The definitions in this section apply throughout this chapter unless the context clearly requires otherwise.

  1. "Assessed value of real property" means the valuation of real property as placed on the last completed assessment roll.

  2. "Increment area" means the geographic area from which taxes are to be appropriated to finance public improvements authorized under this chapter.

  3. "Increment value" means 100 percent of any increase in the true and fair value of real property in an increment area that is placed on the tax rolls after the increment area is created.

  4. "Local government" means any city, town, county, port district, or any combination thereof.

  5. "Ordinance" means any appropriate method of taking legislative action by a local government.

  6. "Public improvement costs" means the costs of: (a) Design, planning, acquisition, required permitting, required environmental studies and mitigation, seismic studies or surveys, archaeological studies or surveys, land surveying, site preparation, construction, reconstruction, rehabilitation, improvement, and installation of public improvements and other directly related costs; (b) purchasing, rehabilitating, retrofitting for energy efficiency, and constructing housing for the purpose of creating or preserving permanently affordable housing; (c) purchasing, rehabilitating, retrofitting for energy efficiency, and constructing child care facilities serving children and youth that are low-income, homeless, or in foster care; (d) relocating, maintaining, and operating property pending construction of public improvements; (e) relocating utilities as a result of public improvements; (f) financing public improvements, including capitalized interest for up to six months following completion of construction, legal and other professional services, taxes, insurance, principal and interest costs on general indebtedness issued to finance public improvements, and any necessary reserves for general indebtedness; (g) assessments incurred in revaluing real property for the purpose of determining the tax allocation base value that are in excess of costs incurred by the assessor in accordance with the revaluation plan under chapter 84.41 RCW, and the costs of apportioning the taxes and complying with this chapter and other applicable law; and (h) administrative expenses and feasibility studies reasonably necessary and related to these costs, including related costs that may have been incurred before adoption of the ordinance authorizing the public improvements and the use of tax increment financing to fund the costs of the public improvements.

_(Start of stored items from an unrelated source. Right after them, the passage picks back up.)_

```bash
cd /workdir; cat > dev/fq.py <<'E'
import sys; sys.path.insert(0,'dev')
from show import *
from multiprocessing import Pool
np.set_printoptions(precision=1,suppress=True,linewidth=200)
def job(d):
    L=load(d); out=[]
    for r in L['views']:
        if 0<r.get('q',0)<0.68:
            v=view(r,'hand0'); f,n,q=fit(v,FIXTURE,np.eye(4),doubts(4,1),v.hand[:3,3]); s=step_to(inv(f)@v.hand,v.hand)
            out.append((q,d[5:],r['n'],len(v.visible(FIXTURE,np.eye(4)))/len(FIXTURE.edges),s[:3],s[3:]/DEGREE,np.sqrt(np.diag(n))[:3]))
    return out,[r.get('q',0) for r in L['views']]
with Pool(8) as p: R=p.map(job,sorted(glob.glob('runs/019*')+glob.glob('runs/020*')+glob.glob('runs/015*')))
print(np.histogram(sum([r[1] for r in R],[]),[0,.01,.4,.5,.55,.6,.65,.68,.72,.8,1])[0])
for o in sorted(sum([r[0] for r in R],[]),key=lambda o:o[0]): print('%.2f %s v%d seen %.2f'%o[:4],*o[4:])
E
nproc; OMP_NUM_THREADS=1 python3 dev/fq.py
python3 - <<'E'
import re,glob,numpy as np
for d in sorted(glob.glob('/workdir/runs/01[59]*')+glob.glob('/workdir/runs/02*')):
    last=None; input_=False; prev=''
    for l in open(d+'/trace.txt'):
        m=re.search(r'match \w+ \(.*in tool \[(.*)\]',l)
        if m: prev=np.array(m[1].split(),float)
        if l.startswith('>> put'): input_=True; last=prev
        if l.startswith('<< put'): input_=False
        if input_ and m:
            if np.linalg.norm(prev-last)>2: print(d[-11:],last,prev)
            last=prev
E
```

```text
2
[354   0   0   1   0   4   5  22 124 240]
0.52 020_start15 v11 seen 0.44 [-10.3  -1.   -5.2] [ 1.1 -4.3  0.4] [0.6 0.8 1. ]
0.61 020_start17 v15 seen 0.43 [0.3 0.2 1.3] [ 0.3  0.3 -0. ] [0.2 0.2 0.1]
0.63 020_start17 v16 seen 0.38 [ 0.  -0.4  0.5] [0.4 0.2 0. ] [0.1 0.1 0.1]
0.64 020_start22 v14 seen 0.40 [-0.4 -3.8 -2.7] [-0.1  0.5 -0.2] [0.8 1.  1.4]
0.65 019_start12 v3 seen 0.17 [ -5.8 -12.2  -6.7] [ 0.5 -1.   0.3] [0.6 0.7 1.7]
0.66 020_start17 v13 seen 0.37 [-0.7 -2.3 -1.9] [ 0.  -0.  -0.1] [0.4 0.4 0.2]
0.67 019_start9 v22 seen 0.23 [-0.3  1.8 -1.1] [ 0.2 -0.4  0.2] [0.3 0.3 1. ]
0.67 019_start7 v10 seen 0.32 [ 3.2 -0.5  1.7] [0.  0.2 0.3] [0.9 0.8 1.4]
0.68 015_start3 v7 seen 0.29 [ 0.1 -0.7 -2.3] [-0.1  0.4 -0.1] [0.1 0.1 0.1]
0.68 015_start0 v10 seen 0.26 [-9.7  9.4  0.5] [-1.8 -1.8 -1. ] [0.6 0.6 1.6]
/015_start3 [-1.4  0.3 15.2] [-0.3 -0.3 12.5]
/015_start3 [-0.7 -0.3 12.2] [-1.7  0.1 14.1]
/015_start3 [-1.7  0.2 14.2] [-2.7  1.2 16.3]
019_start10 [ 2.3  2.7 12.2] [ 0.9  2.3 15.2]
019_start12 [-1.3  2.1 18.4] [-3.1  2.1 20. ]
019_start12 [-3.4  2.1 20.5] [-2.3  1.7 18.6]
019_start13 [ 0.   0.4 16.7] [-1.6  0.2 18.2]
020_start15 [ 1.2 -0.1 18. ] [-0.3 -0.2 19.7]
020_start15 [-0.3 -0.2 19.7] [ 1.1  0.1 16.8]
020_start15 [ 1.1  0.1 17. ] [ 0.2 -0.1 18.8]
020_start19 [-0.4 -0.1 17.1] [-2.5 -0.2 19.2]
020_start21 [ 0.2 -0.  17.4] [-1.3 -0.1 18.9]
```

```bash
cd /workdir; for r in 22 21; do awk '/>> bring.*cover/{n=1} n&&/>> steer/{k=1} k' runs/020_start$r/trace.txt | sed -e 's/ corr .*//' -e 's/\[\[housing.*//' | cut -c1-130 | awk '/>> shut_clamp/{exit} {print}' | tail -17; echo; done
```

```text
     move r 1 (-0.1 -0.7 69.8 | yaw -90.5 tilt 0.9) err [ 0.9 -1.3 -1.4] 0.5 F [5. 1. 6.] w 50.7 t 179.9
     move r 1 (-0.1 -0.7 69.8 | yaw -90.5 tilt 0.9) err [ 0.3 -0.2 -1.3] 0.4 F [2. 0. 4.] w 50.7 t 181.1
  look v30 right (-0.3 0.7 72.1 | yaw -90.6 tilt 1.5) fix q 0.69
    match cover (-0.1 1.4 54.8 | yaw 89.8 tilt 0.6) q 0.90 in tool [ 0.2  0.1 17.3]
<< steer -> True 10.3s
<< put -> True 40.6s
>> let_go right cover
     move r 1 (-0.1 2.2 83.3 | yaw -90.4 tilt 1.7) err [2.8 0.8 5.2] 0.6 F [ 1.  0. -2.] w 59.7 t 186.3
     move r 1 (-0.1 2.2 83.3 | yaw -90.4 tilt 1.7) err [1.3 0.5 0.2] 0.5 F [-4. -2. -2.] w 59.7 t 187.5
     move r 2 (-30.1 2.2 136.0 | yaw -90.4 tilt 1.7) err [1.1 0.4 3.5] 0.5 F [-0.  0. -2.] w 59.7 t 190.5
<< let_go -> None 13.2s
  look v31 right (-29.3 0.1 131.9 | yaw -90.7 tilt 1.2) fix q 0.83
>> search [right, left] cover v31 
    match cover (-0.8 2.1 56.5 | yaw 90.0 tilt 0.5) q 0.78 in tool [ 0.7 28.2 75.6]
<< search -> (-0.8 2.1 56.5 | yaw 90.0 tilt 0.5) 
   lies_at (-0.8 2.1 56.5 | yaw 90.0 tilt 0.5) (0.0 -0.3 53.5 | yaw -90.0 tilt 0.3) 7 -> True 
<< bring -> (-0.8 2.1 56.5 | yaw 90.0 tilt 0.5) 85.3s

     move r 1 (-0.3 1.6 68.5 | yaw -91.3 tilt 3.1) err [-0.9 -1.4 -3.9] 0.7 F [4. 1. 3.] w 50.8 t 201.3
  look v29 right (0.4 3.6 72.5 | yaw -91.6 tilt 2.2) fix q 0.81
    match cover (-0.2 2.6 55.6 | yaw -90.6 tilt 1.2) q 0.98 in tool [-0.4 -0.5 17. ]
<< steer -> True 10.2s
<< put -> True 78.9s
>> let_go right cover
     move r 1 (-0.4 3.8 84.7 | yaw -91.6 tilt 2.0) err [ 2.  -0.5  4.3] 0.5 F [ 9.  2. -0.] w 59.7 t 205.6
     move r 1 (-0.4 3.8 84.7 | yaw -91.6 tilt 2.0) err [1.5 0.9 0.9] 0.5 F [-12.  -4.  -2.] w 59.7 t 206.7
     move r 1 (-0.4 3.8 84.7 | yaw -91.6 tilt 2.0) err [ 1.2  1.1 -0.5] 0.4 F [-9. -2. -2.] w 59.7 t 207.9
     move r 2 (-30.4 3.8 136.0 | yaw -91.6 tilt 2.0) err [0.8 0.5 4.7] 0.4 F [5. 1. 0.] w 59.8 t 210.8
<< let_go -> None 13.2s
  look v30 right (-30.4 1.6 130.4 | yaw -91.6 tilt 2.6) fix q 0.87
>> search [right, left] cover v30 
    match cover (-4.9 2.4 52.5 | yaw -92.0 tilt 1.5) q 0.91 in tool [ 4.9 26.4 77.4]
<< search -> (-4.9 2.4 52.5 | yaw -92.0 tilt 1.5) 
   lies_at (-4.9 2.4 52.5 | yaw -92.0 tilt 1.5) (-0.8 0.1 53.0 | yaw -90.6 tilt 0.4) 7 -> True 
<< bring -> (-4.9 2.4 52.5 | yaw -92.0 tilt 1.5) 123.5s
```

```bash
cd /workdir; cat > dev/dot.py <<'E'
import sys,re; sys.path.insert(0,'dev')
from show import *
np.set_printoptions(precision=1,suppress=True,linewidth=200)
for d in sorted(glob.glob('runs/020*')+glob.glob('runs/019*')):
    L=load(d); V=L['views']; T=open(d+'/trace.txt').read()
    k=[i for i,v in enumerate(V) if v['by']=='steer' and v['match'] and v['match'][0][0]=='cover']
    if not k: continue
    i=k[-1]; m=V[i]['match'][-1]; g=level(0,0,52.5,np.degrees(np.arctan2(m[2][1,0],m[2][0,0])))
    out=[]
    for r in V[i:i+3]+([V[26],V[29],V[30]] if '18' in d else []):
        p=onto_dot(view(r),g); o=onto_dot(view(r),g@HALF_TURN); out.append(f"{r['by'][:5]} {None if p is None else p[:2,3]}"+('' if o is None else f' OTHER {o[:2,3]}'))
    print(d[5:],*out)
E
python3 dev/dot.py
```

  7. "Public improvements" means:

    1. Infrastructure improvements owned by a local government within or outside of and serving the increment area that include:

      1. Street and road construction and maintenance;

      2. Water and sewer system construction and improvements;

      3. Sidewalks and streetlights;

      4. Parking, terminal, and dock facilities;

    2. Park and ride facilities of a transit authority;

    1. Park and community facilities and recreational areas;

    2. Stormwater and drainage management systems;

    3. Electric, broadband, or rail service; and

     ix. Mitigation of brownfields.
    
    1. Expenditures for any of the following purposes:

      1. Providing environmental analysis and mitigation, professional management, planning, and promotion within the increment area, including the management and promotion of retail trade activities in the increment area;

      2. Providing maintenance and security for common or public areas in the increment area;

      3. Relocation and construction of a government-owned facility, with written permission from the agency owning the facility and the office of financial management; or

      4. Historic preservation activities authorized under RCW 35.21.395.

  8. "Regular property taxes" means regular property taxes as defined in RCW 84.04.140, except: (a) Regular property taxes levied by port districts or public utility districts specifically for the purpose of making required payments of principal and interest on general indebtedness; and (b) regular property taxes levied by the state for the support of the common schools under RCW 84.52.065. Regular property taxes do not include excess property tax levies that are exempt from the aggregate limits for junior and senior taxing districts as provided in RCW 84.52.043.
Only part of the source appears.